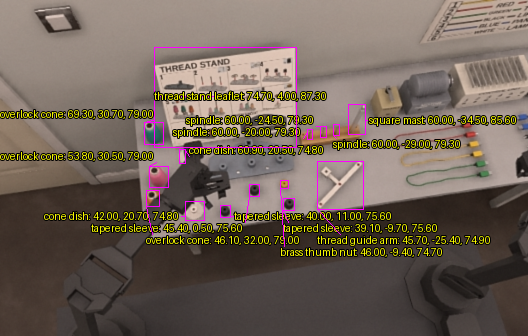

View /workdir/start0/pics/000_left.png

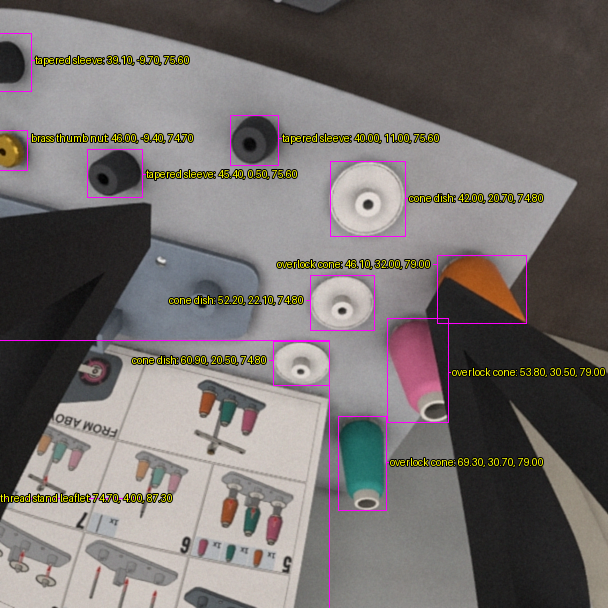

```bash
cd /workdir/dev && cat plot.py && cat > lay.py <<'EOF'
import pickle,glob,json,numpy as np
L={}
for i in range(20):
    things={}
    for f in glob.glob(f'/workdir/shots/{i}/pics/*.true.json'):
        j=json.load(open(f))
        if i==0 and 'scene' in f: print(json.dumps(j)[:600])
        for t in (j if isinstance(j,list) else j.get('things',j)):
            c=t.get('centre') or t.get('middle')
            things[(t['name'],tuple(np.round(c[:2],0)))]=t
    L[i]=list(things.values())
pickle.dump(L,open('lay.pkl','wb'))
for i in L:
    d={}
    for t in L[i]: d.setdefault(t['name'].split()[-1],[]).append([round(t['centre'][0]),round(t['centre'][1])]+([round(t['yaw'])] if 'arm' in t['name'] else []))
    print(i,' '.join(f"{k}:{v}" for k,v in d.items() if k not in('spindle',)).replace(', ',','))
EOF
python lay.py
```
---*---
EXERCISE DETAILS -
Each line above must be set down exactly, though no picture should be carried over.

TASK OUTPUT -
View /workdir/start0/pics/000_left.png


```bash
cd /workdir/dev && cat plot.py && cat > lay.py <<'EOF'
import pickle,glob,json,numpy as np
L={}
for i in range(20):
    things={}
    for f in glob.glob(f'/workdir/shots/{i}/pics/*.true.json'):
        j=json.load(open(f))
        if i==0 and 'scene' in f: print(json.dumps(j)[:600])
        for t in (j if isinstance(j,list) else j.get('things',j)):
            c=t.get('centre') or t.get('middle')
            things[(t['name'],tuple(np.round(c[:2],0)))]=t
    L[i]=list(things.values())
pickle.dump(L,open('lay.pkl','wb'))
for i in L:
    d={}
    for t in L[i]: d.setdefault(t['name'].split()[-1],[]).append([round(t['centre'][0]),round(t['centre'][1])]+([round(t['yaw'])] if 'arm' in t['name'] else []))
    print(i,' '.join(f"{k}:{v}" for k,v in d.items() if k not in('spindle',)).replace(', ',','))
EOF
python lay.py
```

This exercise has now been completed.